Toronto: The malaria drug hydroxychloroquine may not prevent COVID-19 illness or stop novel coronavirus infection when used as preventive medicine within four days after exposure to the virus, according to a study. Scientists, including those from the McGill University in Canada, assessed whether the drug hydroxychloroquine (HCQ) can prevent symptomatic infection after exposure to the novel coronavirus, SARS-CoV-2, is unknown.
In the study, published in the New England Journal of Medicine, the researchers conducted a randomised placebo-controlled trial across the US and parts of Canada testing HCQ as a preventive medicine, or prophylactic, following potential exposure to SARS-CoV-2.
“We enrolled adults who had household or occupational exposure to someone with confirmed COVID-19 at a distance of less than 6 feet (ft) for more than 10 minutes while wearing neither a face mask nor an eye shield (high-risk exposure), or while wearing a face mask but no eye shield (moderate-risk exposure),” the scientists wrote in the study.
Almost 90 per cent of the participants (719 of 821), according to the study, reported a high-risk exposure to a confirmed COVID-19 contact.
The researchers then randomly assigned the 821 symptomless participants to receive either a placebo (a fake drug), or HCQ within four days after exposure.

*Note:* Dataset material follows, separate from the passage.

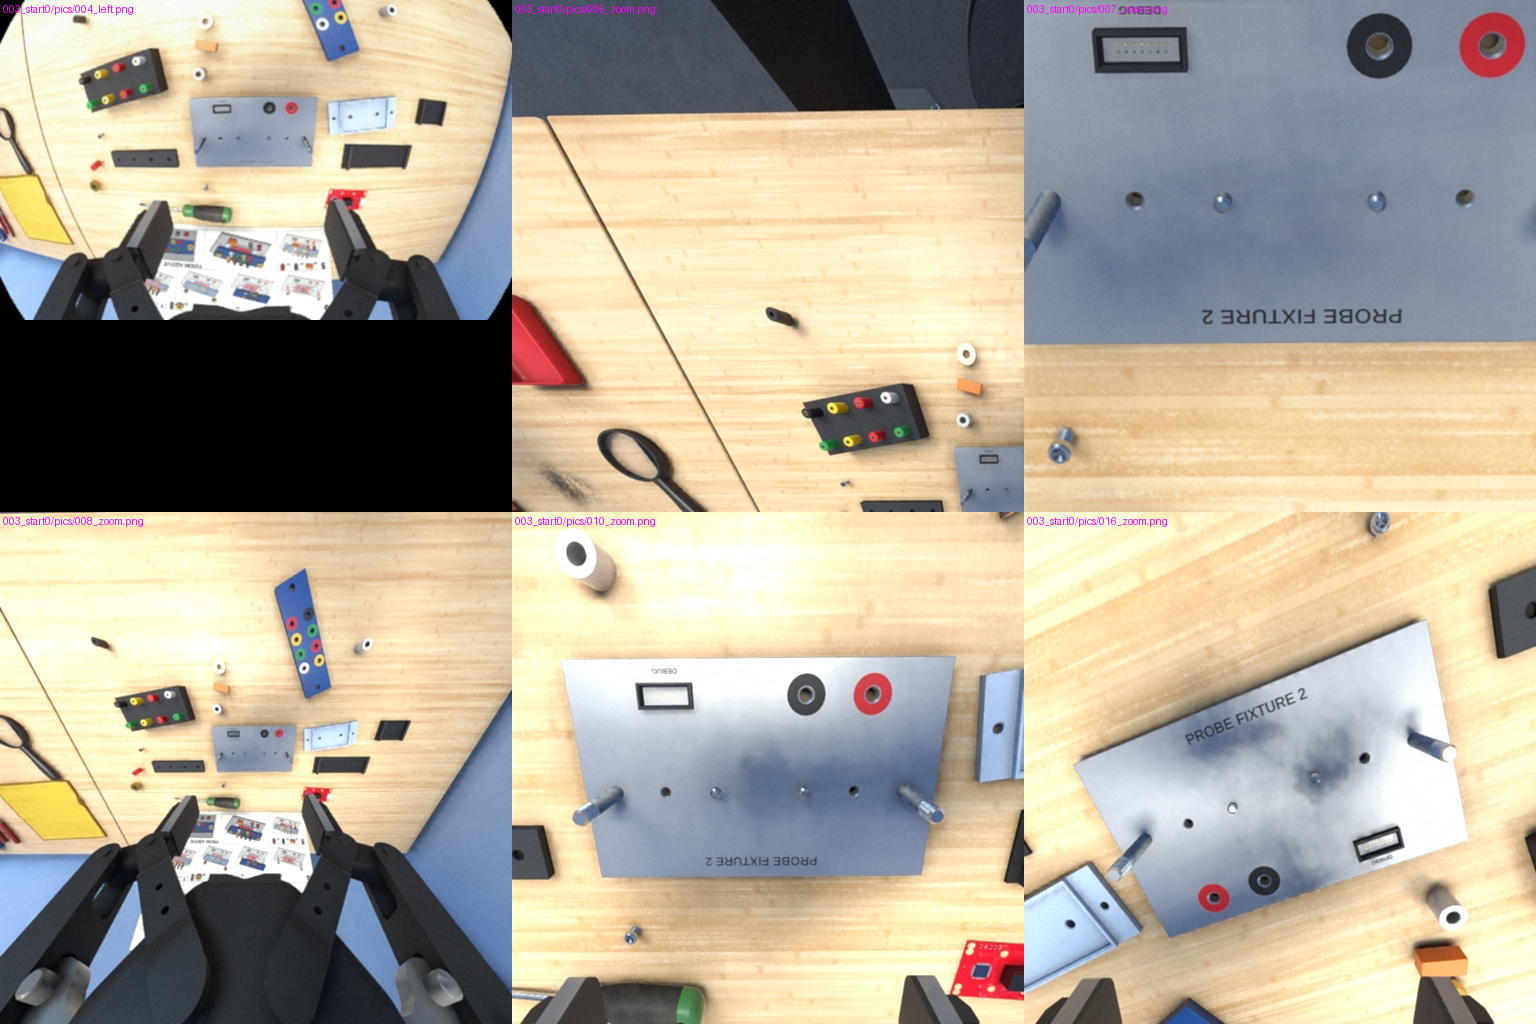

According to the study, the drug treatment involved 800 milligrammes (mg) of HCQ given once, followed by 600 mg in six to eight hours, then 600 mg daily for 4 additional days.
The scientists then monitored the outcome in the patients, and noted if there was either laboratory-confirmed COVID-19 diagnosis, or if they developed illness compatible with the disease within 14 days.
They said incidence of new COVID-19 symptoms did not differ significantly between participants receiving HCQ (49 of 414), and those receiving placebo (58 of 407).
According to the study, side effects were more common with HCQ than with placebo, but no serious adverse reactions were reported by the participants.
“After high-risk or moderate-risk exposure to COVID-19, HCQ did not prevent illness compatible with COVID-19, or confirmed infection when used as postexposure prophylaxis within four days after exposure,” the scientists concluded in the study.
Citing the limitations of the study, the researchers said the vast majority of the participants, including health care workers, were unable to access testing due to the lack of availability of diagnostic testing in the US.
Instead of diagnostic tests, they used the US clinical case definition of probable COVID-19 to evaluate the outcomes of HCQ prophylaxis. “Reproduction of our results in other, ongoing trials would confirm our findings,” the researchers said.
Myron S Cohen from The University of North Carolina at Chapel Hill in the US noted in an editorial linked to the study that the trial methods did not allow consistent proof of exposure to SARS-CoV-2.
He said there was also no sufficient evidence confirming that the symptom complex that was reported by the participants represented novel coronavirus infection. “It is hard to be certain how many participants in the trial actually had COVID-19,” Cohen said.
He added that those enrolled in the trial were younger, with a median age of 40 years, and had fewer coexisting conditions than persons in whom severe COVID-19 is most likely to develop. “So enrollment of higher-risk participants might have yielded a different result,” he said.
According to Cohen, the results published in the study “are more provocative than definitive,” and he said the potential prevention benefits of HCQ remain to be determined.